Technical Appendix 4B: Selective and Divided Attention as Metric Transformations

Proposition 4.1 (Selective Attention Reduces Effective Dimensionality). Let g_{\mu\nu} be the baseline metric on an n-dimensional manifold \mathcal{M}, and let \tilde{g}_{\mu\nu}(\epsilon) be the selectively attended metric with attention parameter \epsilon on k attended dimensions:

\tilde{g}_{\mu\nu}(\epsilon) = \begin{cases} g_{\mu\nu} & \text{if } \mu, \nu \leq k \\ \epsilon \cdot g_{\mu\nu} & \text{if } \mu, \nu > k \\ \sqrt{\epsilon} \cdot g_{\mu\nu} & \text{otherwise} \end{cases}

Then as \epsilon \to 0, the geodesics of \tilde{g} converge to the geodesics of the k-dimensional submanifold defined by the first k coordinates. That is, selective attention in the limit reduces the manifold to its attended submanifold.

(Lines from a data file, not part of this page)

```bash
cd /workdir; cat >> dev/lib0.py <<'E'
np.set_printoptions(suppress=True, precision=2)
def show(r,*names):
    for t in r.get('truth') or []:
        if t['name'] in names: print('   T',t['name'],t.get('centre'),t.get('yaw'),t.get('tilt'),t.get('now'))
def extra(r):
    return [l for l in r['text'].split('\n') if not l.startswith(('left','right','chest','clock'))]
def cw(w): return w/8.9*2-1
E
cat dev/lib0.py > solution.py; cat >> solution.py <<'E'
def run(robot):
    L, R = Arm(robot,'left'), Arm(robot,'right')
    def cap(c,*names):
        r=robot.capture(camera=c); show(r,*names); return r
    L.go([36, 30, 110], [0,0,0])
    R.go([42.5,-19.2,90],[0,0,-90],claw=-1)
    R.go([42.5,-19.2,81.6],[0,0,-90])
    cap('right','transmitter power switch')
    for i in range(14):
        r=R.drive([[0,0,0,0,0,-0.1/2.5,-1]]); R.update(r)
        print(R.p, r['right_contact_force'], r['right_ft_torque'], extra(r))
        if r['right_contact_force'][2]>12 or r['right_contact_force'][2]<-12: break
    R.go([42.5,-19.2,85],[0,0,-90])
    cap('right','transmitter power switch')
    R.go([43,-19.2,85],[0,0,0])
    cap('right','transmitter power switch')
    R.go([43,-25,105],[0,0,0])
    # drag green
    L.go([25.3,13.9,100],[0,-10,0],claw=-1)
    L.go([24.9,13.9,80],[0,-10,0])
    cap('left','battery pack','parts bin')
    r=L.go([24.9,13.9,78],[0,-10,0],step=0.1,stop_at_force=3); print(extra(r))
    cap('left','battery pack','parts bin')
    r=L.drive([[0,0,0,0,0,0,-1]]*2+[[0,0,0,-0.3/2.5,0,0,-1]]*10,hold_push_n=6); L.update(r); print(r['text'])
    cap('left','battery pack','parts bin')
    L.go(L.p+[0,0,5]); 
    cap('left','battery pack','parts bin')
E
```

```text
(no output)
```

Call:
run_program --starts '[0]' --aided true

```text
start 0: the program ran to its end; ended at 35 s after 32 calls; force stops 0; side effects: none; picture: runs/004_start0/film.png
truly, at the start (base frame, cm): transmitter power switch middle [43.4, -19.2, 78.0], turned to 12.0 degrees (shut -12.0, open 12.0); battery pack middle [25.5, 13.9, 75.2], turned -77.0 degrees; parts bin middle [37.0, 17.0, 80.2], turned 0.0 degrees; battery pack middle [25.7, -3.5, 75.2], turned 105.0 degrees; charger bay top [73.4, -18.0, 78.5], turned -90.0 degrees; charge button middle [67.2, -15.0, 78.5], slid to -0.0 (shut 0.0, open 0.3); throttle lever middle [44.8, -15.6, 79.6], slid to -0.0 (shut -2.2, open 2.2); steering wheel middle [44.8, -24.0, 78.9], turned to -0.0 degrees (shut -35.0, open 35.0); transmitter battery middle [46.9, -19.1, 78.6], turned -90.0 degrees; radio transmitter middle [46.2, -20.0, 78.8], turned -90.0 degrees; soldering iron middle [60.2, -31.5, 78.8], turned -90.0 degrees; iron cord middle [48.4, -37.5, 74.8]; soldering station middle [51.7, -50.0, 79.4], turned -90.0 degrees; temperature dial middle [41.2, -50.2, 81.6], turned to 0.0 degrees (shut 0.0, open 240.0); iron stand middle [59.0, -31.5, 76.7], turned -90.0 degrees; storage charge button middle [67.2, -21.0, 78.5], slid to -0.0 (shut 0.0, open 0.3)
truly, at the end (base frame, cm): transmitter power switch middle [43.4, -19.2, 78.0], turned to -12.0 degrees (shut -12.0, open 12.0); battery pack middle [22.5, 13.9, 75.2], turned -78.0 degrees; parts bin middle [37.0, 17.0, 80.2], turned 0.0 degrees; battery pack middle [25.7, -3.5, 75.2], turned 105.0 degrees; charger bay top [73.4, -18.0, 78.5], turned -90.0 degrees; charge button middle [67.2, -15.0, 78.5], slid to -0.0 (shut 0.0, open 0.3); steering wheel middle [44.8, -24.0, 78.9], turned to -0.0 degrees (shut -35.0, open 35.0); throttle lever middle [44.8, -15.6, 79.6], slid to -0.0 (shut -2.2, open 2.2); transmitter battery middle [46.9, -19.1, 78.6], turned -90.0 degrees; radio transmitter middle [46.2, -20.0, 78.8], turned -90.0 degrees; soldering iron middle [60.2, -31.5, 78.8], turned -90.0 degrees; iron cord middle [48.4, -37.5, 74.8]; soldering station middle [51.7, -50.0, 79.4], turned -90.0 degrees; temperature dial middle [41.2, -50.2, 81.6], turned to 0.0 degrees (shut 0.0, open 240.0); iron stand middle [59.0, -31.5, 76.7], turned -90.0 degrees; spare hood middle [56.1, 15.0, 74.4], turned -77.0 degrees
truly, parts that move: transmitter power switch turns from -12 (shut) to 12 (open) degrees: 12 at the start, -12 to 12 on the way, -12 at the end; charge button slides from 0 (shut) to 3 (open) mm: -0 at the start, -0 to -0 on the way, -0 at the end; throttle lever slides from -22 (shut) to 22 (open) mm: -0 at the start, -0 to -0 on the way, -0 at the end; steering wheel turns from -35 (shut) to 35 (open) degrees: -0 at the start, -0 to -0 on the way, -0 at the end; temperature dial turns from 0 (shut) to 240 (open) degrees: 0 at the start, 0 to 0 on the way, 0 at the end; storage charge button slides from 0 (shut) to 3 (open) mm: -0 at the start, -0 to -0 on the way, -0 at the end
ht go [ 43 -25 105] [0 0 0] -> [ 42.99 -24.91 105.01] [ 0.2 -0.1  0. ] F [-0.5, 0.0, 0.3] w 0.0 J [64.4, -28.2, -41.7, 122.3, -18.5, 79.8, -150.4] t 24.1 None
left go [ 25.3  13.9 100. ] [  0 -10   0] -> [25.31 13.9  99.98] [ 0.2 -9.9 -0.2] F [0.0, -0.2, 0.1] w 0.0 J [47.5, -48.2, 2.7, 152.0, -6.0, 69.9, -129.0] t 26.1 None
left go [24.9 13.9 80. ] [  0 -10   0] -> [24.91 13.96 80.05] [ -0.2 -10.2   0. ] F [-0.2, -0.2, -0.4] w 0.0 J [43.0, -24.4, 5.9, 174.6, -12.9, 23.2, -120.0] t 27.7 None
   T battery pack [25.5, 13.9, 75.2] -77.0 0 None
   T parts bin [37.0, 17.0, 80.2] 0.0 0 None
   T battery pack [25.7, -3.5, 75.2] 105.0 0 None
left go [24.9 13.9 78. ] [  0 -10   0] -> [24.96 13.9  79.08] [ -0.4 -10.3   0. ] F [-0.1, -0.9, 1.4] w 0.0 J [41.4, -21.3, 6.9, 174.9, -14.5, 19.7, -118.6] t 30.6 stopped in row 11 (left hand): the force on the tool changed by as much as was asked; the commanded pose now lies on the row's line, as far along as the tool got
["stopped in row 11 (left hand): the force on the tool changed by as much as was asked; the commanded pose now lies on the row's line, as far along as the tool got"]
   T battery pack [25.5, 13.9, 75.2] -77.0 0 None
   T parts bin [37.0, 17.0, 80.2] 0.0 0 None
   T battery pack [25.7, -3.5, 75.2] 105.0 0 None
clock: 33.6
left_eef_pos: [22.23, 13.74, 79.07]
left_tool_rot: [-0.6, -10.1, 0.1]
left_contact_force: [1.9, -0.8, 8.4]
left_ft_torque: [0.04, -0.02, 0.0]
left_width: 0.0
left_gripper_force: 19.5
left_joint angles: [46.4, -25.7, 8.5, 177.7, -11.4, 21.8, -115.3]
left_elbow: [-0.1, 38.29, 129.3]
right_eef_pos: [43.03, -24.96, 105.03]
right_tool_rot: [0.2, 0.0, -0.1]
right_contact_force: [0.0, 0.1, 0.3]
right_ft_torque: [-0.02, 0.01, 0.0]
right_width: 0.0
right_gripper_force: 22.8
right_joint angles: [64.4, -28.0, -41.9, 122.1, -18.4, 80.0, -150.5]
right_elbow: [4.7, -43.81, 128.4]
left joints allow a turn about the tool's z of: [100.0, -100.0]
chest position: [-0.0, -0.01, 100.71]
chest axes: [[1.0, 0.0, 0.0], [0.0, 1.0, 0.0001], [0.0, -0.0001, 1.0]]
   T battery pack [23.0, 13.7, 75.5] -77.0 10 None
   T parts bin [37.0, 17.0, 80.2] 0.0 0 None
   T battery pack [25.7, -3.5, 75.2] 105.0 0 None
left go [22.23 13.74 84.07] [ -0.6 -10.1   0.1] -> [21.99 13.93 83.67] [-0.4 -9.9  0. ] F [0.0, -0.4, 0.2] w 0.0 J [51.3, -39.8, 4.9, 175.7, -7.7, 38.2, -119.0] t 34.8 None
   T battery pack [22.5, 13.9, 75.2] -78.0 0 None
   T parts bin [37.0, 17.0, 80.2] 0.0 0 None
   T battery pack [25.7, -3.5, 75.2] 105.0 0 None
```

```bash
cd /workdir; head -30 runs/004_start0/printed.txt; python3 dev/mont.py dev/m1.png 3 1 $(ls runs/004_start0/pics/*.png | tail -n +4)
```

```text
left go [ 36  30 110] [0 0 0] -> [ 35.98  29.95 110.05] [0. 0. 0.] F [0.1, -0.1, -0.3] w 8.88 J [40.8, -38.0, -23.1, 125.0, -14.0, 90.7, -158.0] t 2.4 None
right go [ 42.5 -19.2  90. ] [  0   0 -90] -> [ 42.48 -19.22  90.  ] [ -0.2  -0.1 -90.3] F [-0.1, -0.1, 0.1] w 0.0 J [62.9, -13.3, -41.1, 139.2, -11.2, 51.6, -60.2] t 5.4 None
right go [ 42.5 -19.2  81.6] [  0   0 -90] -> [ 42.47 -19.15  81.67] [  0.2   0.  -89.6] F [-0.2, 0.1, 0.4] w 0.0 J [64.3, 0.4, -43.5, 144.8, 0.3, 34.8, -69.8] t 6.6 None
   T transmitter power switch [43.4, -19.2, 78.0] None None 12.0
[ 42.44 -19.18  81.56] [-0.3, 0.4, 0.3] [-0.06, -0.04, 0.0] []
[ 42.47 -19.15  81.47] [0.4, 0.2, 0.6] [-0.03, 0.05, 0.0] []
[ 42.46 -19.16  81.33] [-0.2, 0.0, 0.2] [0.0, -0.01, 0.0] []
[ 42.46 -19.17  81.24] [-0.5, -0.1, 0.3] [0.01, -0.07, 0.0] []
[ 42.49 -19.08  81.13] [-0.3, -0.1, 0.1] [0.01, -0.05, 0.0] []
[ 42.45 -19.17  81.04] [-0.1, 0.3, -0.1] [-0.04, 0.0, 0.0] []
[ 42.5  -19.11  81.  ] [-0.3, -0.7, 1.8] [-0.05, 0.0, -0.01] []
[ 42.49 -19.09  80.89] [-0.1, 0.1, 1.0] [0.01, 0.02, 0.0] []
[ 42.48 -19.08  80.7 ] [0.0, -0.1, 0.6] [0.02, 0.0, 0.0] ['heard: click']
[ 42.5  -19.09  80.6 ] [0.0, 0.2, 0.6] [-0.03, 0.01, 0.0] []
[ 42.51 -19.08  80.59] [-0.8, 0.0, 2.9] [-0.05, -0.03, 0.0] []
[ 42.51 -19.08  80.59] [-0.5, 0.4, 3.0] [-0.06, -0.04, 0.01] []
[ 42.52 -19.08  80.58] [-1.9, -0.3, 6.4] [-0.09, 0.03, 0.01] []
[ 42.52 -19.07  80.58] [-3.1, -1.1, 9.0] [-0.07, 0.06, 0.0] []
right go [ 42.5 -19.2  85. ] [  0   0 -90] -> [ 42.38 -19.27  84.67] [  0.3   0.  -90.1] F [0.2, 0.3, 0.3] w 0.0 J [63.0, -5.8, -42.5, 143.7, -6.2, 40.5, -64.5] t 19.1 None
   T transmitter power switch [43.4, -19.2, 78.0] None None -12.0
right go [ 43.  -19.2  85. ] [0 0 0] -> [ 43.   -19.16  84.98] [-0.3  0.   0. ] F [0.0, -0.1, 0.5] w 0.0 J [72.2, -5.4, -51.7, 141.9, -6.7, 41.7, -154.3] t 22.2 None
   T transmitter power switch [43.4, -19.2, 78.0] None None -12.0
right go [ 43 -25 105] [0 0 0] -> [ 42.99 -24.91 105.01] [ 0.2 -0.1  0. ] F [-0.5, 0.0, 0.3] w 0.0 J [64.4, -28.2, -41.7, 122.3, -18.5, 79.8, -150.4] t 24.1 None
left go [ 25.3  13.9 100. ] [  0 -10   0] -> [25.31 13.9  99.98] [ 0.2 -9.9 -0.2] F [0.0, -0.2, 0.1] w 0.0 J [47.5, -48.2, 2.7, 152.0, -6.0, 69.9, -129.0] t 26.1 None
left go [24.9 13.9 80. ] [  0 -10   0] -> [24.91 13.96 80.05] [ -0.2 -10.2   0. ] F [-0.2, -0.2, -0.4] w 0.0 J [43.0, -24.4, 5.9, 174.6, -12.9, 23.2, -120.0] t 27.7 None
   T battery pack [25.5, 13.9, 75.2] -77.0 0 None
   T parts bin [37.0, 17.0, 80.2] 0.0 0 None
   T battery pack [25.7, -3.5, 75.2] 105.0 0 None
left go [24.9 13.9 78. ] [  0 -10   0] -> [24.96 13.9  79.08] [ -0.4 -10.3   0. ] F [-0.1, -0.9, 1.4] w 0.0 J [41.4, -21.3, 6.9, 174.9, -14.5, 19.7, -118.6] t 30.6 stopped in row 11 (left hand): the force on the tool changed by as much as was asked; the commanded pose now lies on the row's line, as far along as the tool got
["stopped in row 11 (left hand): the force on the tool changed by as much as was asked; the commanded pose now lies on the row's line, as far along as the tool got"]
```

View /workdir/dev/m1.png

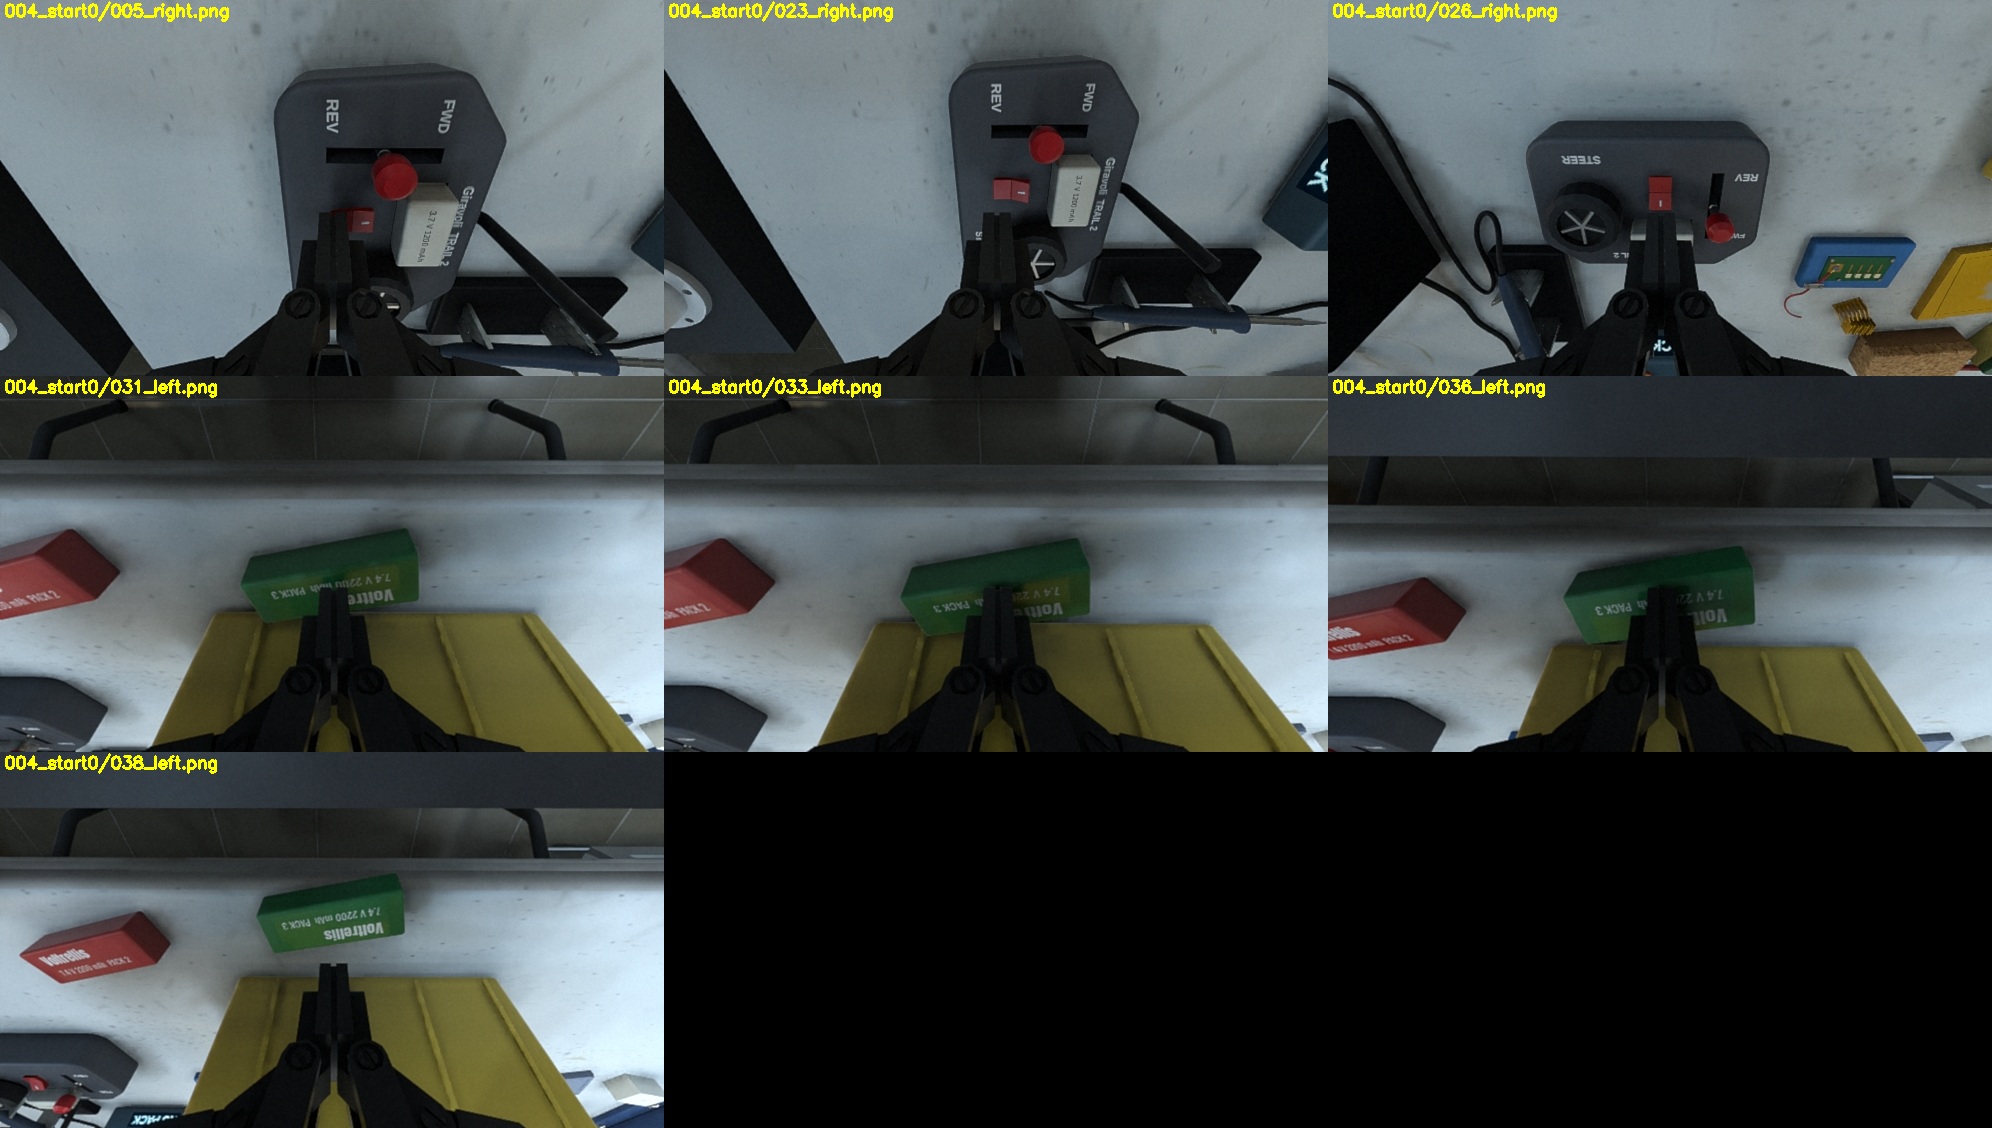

Proposition 4.2 (Divided Attention Lowers Per-Target Resolution). Under the equal-allocation divided attention metric with budget W split across k targets, the per-target SNR is:

\text{SNR}_{\text{divided}} = \frac{W/k + g_n}{g_n} = 1 + \frac{W}{k \cdot g_n}

Compared to the selective attention SNR:

\text{SNR}_{\text{selective}} = 1 + \frac{W}{g_n}

The ratio is \text{SNR}_{\text{divided}} / \text{SNR}_{\text{selective}} \approx 1/k for W/g_n \gg 1. Divided attention reduces per-target resolution by a factor of the number of targets.

This proposition explains the A4 divided attention split quantitatively. If Claude’s attention budget W is sufficient for one target but not two (i.e., W/g_n \geq \text{SNR}_{\text{thresh}} but W/(2 g_n) < \text{SNR}_{\text{thresh}}), then Claude will succeed at selective attention but fail at divided attention. If Flash 3’s budget is sufficient for two targets (W/(2g_n) \geq \text{SNR}_{\text{thresh}}), then Flash 3 will succeed at both. The difference between Claude and Flash 3 reduces to the ratio W / \text{SNR}_{\text{thresh}}: Flash 3 has a larger effective attention budget relative to the task threshold.